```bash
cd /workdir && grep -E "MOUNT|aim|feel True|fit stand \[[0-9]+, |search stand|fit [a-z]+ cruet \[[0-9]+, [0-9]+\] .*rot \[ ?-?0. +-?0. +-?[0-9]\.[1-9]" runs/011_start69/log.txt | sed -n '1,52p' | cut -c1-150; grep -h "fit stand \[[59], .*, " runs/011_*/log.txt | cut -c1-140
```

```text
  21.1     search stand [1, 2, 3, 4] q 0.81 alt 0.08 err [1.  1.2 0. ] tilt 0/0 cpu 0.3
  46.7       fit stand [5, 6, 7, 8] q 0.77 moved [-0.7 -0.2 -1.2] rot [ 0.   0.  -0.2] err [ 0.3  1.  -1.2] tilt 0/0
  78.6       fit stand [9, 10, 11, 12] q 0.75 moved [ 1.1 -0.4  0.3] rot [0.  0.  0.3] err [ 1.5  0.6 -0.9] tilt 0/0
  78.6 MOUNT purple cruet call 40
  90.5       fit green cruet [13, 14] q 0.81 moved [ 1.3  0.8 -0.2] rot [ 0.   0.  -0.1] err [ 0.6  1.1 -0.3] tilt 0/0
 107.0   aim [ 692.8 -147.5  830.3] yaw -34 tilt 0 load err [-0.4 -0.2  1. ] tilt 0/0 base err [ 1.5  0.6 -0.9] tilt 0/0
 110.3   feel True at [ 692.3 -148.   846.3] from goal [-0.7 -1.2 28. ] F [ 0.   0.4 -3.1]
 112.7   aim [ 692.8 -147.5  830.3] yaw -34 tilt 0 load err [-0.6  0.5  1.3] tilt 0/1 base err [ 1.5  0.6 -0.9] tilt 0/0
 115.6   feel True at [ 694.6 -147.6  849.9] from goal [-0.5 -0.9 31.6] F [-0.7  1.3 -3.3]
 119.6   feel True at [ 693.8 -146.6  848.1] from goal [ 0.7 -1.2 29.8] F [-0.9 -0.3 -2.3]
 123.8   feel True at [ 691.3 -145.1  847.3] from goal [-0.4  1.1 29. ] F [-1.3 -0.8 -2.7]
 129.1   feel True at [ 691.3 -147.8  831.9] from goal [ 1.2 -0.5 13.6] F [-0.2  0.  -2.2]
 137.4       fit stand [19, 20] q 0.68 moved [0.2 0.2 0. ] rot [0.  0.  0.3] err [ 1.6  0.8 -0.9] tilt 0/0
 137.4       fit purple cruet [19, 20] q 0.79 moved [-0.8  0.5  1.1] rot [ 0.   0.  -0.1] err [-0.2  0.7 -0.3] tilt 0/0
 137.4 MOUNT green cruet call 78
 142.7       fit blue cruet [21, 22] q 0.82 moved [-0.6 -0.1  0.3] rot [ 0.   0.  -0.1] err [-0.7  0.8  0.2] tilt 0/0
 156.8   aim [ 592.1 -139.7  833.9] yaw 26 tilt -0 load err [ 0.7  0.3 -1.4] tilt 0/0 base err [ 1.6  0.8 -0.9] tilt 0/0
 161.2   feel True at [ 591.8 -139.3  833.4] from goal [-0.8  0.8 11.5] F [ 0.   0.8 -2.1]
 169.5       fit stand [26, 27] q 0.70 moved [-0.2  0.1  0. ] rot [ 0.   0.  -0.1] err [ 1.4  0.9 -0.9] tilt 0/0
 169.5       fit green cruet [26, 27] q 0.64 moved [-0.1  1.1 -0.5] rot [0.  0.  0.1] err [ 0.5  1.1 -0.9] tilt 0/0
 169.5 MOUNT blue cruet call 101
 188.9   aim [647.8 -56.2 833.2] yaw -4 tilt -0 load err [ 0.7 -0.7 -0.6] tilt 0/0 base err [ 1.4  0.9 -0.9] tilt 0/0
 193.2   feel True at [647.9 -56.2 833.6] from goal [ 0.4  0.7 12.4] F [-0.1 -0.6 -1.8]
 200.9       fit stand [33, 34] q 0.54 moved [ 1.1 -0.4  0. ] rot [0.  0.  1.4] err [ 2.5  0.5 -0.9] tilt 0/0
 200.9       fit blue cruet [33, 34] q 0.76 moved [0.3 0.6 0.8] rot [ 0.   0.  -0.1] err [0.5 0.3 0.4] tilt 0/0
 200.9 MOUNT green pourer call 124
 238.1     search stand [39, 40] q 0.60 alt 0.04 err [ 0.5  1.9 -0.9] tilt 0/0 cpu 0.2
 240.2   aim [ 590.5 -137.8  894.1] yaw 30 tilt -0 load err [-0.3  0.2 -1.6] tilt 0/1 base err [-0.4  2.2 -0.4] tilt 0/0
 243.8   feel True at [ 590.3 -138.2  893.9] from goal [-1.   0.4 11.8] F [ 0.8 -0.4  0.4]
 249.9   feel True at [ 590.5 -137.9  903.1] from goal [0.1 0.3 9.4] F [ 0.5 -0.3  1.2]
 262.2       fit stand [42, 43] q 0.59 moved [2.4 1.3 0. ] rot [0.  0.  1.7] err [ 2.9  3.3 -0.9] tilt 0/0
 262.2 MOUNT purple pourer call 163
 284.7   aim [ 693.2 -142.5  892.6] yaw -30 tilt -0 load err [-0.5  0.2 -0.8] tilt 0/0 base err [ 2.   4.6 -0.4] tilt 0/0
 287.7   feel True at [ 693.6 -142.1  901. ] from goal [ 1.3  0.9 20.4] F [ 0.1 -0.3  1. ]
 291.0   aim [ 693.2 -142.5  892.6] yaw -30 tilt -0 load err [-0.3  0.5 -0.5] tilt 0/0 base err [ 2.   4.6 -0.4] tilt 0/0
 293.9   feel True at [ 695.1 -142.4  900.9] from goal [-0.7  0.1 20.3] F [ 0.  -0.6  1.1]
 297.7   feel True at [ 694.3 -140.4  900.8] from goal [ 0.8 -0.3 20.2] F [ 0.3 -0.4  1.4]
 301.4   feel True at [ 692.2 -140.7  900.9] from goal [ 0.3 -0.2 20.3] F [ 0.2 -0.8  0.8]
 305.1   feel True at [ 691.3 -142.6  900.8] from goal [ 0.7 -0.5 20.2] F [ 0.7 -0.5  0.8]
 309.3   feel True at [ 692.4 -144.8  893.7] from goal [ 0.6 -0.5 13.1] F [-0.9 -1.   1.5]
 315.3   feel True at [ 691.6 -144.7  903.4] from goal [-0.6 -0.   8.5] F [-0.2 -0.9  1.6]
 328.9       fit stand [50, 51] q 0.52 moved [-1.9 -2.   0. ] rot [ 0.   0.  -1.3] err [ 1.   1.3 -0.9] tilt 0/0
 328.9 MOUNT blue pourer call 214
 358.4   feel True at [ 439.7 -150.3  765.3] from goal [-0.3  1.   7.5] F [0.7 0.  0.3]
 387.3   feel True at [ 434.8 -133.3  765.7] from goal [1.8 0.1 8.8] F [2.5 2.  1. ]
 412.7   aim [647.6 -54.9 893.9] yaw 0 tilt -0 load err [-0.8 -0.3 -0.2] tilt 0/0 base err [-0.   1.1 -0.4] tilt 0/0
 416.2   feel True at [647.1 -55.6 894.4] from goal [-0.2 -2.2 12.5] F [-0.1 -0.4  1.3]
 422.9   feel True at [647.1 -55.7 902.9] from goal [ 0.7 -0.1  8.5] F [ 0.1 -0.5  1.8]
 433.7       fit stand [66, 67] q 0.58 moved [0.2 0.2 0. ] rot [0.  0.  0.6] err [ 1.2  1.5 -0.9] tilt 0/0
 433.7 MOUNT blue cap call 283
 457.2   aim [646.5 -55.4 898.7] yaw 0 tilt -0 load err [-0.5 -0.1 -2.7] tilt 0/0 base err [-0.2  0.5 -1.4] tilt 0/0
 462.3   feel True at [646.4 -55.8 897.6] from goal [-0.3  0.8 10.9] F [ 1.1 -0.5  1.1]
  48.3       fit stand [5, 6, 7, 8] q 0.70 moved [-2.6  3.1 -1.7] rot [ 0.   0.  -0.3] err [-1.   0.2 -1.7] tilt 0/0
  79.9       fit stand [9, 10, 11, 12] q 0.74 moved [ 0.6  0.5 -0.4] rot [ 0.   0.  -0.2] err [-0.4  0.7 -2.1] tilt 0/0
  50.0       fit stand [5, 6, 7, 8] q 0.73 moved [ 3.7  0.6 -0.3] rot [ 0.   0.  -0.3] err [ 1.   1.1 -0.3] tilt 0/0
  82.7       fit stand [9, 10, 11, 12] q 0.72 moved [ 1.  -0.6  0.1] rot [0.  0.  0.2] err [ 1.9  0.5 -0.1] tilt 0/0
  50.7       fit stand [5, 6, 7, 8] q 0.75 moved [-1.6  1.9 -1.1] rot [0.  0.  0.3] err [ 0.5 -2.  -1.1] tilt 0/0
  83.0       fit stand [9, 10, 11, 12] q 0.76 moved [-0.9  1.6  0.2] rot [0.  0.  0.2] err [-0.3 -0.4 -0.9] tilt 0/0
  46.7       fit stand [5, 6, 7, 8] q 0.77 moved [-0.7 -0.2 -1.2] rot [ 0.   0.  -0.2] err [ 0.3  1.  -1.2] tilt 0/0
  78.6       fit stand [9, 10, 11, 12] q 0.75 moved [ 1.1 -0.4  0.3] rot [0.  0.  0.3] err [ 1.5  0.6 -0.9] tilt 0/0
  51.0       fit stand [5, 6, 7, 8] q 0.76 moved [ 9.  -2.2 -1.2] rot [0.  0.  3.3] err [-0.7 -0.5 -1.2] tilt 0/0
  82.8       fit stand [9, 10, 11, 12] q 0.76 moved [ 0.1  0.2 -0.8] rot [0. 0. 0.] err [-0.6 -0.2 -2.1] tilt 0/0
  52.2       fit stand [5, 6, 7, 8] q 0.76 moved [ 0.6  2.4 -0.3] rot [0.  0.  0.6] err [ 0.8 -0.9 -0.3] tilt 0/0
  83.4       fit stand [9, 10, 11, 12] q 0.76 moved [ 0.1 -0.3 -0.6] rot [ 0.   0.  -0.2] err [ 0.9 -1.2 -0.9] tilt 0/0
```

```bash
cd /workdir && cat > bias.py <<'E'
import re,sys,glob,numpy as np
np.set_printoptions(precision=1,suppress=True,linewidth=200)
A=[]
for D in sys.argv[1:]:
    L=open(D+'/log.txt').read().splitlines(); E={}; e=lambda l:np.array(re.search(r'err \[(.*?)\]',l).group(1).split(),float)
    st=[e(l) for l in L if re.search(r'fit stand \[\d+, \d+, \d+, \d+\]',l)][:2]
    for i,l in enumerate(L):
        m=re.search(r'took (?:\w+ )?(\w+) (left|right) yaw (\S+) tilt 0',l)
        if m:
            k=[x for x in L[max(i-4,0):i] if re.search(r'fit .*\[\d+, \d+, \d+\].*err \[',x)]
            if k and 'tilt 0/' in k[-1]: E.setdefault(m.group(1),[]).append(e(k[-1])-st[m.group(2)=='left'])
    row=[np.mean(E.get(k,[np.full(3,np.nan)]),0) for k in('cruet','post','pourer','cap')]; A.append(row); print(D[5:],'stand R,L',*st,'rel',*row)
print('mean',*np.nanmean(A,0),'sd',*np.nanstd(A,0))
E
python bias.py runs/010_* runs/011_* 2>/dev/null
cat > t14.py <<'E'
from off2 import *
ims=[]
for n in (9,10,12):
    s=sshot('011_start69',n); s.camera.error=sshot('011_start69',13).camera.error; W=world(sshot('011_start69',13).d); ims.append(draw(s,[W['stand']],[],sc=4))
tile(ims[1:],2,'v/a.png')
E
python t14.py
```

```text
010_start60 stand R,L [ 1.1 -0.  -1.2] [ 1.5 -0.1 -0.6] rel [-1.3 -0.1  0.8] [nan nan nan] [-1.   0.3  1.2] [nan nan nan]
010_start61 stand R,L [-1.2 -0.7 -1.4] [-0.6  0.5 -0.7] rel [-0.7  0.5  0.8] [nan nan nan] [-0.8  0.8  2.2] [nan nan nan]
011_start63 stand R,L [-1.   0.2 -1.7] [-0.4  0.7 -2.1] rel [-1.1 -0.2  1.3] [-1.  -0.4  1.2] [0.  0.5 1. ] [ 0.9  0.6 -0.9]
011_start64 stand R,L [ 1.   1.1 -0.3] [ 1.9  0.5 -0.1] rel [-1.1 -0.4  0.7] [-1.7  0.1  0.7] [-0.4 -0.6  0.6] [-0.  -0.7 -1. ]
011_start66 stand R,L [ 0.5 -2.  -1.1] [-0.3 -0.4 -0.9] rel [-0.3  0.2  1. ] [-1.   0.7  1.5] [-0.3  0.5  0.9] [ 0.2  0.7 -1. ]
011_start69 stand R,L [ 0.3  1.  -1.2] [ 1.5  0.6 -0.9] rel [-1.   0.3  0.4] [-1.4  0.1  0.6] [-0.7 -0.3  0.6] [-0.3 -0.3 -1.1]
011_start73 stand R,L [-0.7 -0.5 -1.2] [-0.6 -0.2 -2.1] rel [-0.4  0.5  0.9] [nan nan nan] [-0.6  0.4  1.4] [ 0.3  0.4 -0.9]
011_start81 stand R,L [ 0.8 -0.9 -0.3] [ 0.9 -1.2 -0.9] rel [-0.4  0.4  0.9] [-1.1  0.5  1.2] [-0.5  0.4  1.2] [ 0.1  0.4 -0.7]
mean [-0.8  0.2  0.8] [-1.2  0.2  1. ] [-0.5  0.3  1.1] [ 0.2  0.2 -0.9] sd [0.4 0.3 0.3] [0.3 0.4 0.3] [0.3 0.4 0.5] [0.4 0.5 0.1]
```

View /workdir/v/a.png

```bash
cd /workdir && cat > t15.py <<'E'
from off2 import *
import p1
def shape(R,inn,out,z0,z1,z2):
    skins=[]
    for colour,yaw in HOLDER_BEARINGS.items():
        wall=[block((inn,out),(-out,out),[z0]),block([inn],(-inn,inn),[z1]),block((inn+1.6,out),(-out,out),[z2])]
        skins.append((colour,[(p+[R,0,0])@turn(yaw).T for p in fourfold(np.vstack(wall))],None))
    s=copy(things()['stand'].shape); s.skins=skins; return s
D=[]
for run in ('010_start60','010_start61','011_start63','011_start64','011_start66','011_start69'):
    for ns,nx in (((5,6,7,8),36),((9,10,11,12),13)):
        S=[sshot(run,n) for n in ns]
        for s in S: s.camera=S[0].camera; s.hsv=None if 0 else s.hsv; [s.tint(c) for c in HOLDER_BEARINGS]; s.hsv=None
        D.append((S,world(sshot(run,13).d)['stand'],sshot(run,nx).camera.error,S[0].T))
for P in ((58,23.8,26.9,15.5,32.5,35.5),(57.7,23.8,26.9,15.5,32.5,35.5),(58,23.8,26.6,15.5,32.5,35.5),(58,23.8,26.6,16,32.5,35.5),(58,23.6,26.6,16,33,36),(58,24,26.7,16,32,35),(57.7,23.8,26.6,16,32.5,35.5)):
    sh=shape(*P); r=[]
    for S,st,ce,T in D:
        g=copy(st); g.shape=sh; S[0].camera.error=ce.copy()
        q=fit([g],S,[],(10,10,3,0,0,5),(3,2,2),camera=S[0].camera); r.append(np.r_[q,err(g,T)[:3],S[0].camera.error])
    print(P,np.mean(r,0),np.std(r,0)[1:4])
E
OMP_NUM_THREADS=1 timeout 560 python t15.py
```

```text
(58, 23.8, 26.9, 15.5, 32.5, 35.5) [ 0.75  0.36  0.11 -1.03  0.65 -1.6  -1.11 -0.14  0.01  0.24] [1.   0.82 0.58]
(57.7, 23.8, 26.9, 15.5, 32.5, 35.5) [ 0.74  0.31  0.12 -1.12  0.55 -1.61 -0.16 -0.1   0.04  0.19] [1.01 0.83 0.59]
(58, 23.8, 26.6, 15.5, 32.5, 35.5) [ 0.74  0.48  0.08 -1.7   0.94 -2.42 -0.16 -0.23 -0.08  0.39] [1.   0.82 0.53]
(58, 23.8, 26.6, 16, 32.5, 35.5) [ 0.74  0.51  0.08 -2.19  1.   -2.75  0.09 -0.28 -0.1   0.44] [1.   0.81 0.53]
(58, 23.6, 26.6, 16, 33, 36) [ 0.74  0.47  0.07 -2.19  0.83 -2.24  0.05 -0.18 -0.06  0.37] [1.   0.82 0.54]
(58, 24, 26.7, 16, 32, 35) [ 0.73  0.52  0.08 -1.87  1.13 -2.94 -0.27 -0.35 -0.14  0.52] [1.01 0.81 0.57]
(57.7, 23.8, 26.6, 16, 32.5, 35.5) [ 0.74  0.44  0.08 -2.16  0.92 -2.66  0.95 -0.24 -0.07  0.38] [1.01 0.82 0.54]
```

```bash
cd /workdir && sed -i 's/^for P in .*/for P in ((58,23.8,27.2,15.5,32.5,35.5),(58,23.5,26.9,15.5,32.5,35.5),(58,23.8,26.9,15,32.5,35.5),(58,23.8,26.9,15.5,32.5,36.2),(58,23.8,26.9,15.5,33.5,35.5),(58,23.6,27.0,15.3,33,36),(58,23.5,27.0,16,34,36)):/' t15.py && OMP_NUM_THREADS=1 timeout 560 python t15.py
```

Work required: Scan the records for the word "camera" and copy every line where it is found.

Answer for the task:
    s=sshot('011_start69',n); s.camera.error=sshot('011_start69',13).camera.error; W=world(sshot('011_start69',13).d); ims.append(draw(s,[W['stand']],[],sc=4))
        for s in S: s.camera=S[0].camera; s.hsv=None if 0 else s.hsv; [s.tint(c) for c in HOLDER_BEARINGS]; s.hsv=None
        D.append((S,world(sshot(run,13).d)['stand'],sshot(run,nx).camera.error,S[0].T))
        g=copy(st); g.shape=sh; S[0].camera.error=ce.copy()
        q=fit([g],S,[],(10,10,3,0,0,5),(3,2,2),camera=S[0].camera); r.append(np.r_[q,err(g,T)[:3],S[0].camera.error])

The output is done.